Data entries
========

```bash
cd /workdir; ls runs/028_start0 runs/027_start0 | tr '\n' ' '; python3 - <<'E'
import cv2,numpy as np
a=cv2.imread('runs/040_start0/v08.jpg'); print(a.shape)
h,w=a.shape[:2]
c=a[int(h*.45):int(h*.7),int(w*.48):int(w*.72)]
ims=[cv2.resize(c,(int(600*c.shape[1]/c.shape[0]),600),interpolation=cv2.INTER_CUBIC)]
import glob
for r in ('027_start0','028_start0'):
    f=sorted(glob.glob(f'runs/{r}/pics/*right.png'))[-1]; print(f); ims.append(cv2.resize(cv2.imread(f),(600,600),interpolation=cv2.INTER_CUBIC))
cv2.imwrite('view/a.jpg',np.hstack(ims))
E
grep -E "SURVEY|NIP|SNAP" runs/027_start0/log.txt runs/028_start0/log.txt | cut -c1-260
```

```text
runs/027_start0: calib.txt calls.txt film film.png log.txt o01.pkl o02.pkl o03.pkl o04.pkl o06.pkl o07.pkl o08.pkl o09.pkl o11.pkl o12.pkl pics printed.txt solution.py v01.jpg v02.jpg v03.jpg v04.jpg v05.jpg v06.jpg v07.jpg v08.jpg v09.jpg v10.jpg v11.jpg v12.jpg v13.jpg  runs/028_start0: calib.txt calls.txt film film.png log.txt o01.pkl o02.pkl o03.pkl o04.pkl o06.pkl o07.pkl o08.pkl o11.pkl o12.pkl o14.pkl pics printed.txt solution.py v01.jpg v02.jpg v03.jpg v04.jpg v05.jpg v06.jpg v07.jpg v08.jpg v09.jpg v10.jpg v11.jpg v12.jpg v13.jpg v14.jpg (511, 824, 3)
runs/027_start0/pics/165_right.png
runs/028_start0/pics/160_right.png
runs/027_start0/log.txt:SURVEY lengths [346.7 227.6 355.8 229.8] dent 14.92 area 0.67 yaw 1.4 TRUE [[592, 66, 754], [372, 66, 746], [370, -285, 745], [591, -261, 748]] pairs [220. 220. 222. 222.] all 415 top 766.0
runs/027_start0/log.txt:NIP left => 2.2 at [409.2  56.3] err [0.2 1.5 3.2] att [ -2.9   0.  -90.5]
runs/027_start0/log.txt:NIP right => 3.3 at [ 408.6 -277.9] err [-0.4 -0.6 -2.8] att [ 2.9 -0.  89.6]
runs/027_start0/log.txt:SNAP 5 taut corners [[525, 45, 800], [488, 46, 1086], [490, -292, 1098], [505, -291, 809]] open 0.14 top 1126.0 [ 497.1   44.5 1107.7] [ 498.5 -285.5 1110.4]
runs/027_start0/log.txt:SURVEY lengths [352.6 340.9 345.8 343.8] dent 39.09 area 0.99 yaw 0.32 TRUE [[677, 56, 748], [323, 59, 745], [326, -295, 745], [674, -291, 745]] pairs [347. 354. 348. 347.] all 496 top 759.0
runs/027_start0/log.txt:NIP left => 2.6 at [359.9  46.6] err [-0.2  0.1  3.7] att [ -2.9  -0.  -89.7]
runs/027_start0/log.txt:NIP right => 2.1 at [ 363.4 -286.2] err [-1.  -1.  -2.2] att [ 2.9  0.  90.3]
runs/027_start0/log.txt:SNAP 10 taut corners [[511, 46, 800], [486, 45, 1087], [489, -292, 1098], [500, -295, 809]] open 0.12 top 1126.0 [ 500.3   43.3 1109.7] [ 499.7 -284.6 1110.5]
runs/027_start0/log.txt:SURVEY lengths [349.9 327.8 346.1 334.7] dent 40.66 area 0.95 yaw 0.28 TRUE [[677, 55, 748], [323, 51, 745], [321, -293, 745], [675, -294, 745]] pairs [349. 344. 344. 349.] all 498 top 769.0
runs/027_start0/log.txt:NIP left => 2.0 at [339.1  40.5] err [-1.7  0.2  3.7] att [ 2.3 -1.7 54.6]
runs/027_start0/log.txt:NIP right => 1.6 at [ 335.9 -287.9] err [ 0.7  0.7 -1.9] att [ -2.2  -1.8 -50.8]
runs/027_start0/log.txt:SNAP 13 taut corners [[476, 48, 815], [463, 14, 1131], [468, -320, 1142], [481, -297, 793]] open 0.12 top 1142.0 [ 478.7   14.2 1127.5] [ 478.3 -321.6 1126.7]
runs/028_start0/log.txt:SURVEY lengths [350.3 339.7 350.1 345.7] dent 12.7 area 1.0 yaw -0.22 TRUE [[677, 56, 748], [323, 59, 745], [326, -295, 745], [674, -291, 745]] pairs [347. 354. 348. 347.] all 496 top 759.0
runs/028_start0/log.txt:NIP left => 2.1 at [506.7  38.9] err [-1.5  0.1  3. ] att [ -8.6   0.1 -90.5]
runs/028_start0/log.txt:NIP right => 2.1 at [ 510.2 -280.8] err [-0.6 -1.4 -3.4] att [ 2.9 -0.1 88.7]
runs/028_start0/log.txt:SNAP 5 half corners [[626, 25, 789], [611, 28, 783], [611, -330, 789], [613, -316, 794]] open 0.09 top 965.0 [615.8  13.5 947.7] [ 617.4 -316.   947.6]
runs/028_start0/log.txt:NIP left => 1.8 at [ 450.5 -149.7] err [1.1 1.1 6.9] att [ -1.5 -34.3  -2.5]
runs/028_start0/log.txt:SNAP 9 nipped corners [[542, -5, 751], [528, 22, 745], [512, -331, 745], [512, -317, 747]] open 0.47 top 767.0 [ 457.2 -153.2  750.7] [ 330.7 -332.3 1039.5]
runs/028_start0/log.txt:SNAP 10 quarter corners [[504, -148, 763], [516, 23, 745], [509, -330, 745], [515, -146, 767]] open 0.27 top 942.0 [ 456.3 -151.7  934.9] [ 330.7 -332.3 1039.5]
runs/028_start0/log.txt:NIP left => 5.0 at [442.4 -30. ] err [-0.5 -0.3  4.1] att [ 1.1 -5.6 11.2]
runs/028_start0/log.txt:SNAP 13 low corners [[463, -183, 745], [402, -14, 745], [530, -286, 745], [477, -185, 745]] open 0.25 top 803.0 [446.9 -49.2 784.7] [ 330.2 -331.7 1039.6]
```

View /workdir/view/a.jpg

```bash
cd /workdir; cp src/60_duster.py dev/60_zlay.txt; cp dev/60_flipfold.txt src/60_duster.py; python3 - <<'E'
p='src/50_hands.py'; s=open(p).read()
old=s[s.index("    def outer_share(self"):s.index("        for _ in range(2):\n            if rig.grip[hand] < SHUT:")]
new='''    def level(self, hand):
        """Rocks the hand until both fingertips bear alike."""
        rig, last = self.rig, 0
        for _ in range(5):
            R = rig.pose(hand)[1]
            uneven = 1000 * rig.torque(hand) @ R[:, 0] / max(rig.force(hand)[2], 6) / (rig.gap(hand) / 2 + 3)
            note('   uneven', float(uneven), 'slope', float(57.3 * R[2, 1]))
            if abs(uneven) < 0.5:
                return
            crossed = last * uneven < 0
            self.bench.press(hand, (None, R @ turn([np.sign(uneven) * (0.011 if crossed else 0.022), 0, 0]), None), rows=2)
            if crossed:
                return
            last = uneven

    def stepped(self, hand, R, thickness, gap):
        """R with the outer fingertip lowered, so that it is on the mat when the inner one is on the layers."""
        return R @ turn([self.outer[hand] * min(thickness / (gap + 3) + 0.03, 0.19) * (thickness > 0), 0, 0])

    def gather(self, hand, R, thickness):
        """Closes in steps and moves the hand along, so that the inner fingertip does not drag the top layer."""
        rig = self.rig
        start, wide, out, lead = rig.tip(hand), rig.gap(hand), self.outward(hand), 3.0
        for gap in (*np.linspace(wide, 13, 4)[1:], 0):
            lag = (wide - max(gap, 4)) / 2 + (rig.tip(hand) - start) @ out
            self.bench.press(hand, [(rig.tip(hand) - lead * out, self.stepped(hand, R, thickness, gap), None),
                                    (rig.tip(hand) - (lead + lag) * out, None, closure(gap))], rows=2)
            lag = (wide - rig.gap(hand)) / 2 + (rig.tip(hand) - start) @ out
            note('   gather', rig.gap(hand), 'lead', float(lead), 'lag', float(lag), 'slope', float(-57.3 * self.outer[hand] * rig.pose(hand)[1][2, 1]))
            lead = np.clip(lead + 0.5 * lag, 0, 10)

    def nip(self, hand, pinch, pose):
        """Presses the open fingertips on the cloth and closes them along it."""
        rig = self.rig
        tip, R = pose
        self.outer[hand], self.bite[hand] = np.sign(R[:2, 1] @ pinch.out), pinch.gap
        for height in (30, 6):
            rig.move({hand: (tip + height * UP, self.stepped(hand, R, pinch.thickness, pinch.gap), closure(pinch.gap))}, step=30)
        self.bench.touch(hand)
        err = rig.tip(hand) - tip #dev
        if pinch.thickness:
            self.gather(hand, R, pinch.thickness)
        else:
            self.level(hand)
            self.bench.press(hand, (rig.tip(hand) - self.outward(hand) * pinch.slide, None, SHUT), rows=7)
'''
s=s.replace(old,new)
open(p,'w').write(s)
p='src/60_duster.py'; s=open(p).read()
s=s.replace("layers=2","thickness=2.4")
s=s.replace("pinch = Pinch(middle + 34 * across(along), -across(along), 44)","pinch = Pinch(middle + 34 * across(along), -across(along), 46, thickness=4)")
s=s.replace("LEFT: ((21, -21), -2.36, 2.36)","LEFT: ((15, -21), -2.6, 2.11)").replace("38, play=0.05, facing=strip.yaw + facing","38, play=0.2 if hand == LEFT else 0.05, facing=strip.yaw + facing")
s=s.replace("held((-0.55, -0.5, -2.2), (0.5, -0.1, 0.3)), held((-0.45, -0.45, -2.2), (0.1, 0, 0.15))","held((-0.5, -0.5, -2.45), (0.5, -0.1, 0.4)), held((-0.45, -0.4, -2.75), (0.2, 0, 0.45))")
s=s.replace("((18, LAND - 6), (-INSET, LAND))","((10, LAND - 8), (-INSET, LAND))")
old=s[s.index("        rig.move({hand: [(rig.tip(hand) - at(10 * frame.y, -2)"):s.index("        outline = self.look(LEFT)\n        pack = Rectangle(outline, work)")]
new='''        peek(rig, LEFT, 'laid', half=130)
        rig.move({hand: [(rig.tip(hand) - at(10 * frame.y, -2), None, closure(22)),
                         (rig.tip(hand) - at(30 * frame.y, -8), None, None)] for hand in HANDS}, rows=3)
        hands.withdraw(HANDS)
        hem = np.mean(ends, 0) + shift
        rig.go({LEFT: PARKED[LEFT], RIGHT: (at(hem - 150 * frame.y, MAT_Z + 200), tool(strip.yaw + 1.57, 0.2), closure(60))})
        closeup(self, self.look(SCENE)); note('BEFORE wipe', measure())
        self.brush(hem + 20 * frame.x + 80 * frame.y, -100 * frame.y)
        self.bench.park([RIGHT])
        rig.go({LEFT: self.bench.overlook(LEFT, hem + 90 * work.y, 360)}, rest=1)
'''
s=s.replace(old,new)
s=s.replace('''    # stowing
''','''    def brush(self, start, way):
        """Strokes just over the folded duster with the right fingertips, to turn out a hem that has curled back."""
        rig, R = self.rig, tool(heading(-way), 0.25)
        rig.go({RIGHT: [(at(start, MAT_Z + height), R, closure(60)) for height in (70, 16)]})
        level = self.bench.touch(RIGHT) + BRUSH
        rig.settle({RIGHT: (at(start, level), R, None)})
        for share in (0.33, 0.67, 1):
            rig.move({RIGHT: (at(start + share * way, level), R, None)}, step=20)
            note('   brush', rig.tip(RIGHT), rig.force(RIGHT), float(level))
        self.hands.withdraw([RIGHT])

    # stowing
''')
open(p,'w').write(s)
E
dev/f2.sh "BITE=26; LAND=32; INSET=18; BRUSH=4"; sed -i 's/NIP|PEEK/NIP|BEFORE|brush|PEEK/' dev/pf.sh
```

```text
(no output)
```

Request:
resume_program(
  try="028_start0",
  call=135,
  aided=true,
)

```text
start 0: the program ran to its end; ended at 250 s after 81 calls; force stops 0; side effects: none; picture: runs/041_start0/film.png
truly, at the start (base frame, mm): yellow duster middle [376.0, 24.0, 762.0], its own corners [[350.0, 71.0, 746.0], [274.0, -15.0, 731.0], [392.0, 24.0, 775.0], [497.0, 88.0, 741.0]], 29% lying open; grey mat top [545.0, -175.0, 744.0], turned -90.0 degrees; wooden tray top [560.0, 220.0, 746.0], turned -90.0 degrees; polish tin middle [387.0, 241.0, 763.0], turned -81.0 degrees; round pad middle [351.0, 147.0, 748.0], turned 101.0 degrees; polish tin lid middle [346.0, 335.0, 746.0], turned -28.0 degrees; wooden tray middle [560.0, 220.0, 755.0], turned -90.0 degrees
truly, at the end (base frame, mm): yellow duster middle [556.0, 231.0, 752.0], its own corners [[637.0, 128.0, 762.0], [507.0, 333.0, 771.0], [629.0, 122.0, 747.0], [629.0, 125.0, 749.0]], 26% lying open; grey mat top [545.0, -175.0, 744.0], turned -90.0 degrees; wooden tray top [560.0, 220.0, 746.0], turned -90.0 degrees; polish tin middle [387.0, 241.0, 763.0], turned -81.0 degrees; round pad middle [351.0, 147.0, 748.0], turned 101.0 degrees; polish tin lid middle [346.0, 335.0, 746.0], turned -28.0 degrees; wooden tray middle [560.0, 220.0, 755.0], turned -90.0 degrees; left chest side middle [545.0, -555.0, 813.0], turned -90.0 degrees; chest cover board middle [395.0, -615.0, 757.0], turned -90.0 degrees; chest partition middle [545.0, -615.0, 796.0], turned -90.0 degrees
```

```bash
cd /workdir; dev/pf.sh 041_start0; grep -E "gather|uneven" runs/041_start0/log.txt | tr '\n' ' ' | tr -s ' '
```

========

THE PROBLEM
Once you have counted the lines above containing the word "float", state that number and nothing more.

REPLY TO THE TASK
3